To attempt connecting the arrival of NCP maps to potential signs of higher order entnaglement, I began by writing a quantum circuit simulation from scratch in Python. To do this, I made use of the qutip toolkit, setting up all of my variables and operators in it, which allowed me to easily carry out the more niche operations to quantum information and computation, such as the partial trace and the tensor product. Evolving my circuit in a brickwork pattern of unitaries, which is standard in the field, I first tensored up two separate large operators which would replicate the effect of the even and odd time steps in the circuit (which have different unitary patterns). I wrote my states in the thermal matrices that my mentor was interested in studying, went on to deriving the property that would correspond to the arrival of NCP maps (which took a couple of weeks to correct), and wrote up code to animate my circuit, which tracked whether or not a map was NCP using lights in the circuit; green to indicate a map was CP and red to indicate a map was NCP.
Animating the evolution of a circuit and deriving the dynamical maps between the initial and final state of each qubit at each time in the simulation. When a dynamical map is NCP, it is marked red. Note how rare such an occurrence is for our system of interest.

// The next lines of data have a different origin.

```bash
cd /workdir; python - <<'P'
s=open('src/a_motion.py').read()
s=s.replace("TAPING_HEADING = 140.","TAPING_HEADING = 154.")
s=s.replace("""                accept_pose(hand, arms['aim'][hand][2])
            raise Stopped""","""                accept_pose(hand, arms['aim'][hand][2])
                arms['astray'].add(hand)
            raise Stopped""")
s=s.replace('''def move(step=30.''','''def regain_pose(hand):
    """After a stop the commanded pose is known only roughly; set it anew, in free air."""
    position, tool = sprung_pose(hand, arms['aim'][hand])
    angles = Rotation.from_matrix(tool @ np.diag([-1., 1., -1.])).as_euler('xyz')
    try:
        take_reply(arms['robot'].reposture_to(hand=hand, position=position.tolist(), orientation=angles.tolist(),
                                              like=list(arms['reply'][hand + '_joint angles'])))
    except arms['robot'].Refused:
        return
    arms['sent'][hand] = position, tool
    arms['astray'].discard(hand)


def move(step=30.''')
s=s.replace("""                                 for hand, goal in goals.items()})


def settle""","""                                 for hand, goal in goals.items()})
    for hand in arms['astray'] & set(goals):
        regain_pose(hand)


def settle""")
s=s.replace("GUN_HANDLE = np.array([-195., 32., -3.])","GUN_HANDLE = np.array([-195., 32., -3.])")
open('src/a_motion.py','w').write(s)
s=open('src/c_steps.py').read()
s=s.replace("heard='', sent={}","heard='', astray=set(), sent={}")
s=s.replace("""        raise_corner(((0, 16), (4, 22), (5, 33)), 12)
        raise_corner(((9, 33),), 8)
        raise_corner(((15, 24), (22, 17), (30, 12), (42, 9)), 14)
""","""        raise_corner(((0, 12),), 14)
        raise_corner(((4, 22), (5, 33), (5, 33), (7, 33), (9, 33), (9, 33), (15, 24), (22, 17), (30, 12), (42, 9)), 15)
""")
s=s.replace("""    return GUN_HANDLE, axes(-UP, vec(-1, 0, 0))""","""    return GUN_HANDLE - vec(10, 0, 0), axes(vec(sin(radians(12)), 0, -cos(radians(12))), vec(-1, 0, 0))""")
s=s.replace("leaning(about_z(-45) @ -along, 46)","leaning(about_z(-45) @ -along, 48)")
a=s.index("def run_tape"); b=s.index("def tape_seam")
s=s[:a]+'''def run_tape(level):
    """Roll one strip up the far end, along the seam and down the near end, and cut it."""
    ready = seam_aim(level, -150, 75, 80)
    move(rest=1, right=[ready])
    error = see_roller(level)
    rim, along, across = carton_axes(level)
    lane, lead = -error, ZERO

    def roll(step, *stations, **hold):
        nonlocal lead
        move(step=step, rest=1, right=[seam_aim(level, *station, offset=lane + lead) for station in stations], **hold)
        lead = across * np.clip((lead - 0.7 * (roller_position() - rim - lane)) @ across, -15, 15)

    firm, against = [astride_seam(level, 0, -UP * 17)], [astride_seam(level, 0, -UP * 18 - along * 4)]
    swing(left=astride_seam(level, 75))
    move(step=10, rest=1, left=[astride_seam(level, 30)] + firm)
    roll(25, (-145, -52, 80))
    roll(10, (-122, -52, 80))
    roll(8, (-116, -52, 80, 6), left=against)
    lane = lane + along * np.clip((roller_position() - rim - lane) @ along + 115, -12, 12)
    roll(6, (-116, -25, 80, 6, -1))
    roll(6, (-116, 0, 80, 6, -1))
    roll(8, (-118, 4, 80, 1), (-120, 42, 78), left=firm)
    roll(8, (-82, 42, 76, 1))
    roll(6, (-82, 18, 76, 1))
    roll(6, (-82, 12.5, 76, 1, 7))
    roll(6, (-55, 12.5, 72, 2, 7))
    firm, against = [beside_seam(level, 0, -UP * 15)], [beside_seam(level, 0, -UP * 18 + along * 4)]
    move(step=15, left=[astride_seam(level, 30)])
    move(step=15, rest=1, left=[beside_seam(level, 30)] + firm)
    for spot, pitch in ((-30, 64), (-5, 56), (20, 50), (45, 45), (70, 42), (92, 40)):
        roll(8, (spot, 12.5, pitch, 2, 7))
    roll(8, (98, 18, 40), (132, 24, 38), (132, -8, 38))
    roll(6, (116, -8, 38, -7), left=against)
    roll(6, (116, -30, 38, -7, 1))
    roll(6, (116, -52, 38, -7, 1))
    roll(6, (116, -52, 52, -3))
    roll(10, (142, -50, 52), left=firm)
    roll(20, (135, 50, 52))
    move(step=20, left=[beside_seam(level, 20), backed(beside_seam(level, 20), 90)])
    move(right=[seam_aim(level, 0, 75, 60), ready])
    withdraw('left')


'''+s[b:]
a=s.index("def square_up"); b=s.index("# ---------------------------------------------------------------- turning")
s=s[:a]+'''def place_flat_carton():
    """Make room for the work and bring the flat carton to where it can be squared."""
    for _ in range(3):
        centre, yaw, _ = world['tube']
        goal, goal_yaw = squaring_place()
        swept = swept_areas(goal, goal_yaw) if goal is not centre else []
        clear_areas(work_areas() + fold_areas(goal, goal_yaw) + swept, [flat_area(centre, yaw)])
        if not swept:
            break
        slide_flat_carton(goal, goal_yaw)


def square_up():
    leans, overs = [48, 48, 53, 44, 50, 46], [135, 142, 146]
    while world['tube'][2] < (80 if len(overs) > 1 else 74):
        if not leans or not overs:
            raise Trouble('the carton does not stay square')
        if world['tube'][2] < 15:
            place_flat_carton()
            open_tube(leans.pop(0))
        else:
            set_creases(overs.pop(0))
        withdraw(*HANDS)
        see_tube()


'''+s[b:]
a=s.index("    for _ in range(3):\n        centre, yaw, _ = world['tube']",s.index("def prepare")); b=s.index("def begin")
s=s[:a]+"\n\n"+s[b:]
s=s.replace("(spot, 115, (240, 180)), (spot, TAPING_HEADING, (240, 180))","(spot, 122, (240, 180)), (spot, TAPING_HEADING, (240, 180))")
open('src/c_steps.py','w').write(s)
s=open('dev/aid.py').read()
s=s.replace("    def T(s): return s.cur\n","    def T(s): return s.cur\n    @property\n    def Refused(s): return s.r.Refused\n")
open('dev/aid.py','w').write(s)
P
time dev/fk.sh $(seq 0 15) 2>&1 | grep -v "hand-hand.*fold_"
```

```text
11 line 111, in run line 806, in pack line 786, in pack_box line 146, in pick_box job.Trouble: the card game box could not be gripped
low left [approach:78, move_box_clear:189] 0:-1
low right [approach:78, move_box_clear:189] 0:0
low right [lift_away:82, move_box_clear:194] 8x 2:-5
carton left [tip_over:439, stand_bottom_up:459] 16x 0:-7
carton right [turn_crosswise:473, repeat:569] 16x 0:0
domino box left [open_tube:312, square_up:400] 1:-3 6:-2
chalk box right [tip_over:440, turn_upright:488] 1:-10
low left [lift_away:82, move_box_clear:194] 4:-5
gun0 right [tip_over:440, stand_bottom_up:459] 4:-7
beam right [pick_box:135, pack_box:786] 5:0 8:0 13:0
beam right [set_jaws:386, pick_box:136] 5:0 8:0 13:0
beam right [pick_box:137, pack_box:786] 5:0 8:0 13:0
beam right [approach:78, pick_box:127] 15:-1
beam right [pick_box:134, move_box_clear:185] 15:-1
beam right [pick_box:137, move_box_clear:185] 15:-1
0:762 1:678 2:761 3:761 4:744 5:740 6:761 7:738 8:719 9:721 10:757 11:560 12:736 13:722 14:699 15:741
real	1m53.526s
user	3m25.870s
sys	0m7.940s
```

As I began to feel that the work was close to complete, I didn't have the opportunity to see my mentor very often, so I began defining all kinds of thermodynamic and information-theoretic properties on the circuit so that I could track the arrival of NCP maps, which I had derived the condition for, with some characteristic pattern in some of these defined properties. My thought was that the arrival of NCP maps would be indicative of a property like mutual information spiking between pairs of qubits, thus indicating where the multipartite entanglement generating the NCP map was coming from. I had quickly developed a simulation that produced a massive amount of data, so I began doing what I know best and performed all kinds of data analysis techniques to search for the connection between NCP maps and anything happening to these properties.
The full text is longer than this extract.